Ci stava bene al Bryant Park. Lì si sentiva bene, proprio bene! E così doveva essere per le tante persone, newyorkesi o turisti, che abitualmente stavano lì senza punto disturbare – e questo era per lei sempre fonte di meraviglia! – la pace di quell’oasi nel frenetico pulsare della metropoli. Ed allora sorrise, mentre un pensiero le attraversava la mente: anche quel giorno avrebbe pranzato al Grill, all’ interno del Bryant Park, dove aveva appuntamento con Jeff.

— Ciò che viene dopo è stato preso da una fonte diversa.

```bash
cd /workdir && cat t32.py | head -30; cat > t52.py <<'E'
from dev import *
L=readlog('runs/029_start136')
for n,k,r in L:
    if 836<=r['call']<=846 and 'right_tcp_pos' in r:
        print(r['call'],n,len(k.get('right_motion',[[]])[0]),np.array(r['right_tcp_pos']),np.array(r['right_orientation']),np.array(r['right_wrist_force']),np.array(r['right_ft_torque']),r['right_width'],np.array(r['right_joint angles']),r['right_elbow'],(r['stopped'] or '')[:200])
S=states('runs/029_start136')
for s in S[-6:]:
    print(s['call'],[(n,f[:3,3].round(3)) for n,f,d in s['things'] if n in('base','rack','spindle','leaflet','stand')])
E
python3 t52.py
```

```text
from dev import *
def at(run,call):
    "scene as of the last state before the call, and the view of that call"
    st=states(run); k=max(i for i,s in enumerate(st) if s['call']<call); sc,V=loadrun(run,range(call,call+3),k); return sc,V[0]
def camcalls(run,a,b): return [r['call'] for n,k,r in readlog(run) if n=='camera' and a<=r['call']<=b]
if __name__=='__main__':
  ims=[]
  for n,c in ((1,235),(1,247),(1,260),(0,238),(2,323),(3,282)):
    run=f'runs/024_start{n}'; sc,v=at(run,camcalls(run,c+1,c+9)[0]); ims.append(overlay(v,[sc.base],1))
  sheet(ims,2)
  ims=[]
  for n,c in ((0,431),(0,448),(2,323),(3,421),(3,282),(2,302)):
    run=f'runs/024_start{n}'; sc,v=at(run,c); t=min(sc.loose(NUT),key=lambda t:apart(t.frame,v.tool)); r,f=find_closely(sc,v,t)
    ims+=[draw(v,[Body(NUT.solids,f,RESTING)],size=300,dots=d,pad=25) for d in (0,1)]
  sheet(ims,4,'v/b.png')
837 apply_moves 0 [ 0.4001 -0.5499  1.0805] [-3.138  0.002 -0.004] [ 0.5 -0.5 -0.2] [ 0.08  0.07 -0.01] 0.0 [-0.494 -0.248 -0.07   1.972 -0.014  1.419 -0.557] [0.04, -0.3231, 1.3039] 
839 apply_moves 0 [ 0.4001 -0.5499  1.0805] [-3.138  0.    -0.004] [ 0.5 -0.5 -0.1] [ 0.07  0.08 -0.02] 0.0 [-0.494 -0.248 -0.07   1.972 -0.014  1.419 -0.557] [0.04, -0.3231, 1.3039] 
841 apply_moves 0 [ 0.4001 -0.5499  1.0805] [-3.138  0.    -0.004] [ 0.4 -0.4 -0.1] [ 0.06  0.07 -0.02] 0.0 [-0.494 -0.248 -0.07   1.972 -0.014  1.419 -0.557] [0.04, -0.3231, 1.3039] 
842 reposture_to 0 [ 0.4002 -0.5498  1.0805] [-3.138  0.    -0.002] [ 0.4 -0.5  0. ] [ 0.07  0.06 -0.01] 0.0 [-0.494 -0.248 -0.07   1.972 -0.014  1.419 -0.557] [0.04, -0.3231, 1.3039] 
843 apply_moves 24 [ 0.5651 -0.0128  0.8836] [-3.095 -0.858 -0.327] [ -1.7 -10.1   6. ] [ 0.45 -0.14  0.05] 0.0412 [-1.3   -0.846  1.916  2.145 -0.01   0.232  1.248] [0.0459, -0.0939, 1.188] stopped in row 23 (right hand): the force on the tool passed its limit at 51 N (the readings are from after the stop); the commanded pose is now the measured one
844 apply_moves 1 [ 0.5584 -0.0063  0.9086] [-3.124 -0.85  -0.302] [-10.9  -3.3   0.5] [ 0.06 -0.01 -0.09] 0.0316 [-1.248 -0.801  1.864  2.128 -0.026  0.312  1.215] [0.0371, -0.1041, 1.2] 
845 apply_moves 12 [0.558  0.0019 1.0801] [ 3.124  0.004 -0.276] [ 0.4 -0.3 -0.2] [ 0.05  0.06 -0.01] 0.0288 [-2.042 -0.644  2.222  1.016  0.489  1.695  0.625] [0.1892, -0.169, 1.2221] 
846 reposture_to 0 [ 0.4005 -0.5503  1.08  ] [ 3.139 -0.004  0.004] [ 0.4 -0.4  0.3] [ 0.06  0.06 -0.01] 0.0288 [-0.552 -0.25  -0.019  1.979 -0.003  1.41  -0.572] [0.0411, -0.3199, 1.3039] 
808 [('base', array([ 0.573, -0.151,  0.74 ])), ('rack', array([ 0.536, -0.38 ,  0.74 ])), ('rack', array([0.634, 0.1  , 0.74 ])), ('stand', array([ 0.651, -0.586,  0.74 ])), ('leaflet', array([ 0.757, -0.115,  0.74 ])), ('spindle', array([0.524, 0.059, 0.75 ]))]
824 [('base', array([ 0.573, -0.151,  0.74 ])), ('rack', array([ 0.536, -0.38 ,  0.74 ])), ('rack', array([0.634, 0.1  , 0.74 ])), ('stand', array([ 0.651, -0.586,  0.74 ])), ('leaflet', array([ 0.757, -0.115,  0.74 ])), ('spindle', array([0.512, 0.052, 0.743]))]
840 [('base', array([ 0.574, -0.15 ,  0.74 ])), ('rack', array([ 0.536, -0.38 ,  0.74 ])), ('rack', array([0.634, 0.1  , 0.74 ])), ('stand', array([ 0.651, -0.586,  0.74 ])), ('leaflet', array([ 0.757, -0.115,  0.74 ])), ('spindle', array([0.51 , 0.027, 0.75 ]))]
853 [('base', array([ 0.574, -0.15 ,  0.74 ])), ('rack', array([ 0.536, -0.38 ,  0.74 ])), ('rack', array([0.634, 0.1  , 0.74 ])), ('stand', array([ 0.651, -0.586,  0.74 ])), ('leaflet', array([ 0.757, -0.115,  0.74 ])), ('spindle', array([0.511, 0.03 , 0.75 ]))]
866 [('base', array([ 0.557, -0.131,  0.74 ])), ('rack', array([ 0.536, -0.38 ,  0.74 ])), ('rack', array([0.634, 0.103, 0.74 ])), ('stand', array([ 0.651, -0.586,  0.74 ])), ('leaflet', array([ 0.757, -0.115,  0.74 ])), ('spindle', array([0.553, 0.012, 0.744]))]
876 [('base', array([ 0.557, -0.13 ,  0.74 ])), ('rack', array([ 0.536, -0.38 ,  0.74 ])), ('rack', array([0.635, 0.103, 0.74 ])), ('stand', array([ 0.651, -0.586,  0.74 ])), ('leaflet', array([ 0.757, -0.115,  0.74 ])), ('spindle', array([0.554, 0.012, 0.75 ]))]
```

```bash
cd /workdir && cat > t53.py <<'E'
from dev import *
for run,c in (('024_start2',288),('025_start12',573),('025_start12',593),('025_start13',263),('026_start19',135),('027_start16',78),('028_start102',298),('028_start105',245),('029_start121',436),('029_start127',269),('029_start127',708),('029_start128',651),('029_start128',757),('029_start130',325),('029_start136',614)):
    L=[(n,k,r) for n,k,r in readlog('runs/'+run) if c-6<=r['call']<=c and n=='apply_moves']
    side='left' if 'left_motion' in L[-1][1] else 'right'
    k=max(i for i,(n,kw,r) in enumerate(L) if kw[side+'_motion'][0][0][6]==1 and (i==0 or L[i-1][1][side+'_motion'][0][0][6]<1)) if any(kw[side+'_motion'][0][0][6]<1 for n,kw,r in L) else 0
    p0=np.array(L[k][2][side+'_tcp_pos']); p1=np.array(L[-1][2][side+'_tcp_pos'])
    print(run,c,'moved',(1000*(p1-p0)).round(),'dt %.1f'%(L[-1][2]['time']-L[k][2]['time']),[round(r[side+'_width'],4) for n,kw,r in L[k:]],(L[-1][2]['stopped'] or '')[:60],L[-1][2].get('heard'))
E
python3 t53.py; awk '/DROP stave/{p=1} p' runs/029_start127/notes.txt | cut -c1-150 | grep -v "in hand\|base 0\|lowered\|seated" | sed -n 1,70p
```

Guardò l’orologio! Doveva rientrare in ufficio, per esaminare la situazione generale dei certificates, che erano i titoli che maggiormente prediligeva e suggeriva alla sua clientela. Poi l’appuntamento…, e quindi doveva sbrigarsi! Perciò, lasciò il terrazzo, scese le due rampe di scale, rientrò in ufficio, e dispose sull’ampia scrivania varie cartelle.
I Certificates! Duttili e complessi, li consigliava spesso, aggiustando così situazioni precarie, rafforzando punti deboli e, in generale, conferendo più dinamismo e prospettive al relativo quadro finanziario di ciascun cliente.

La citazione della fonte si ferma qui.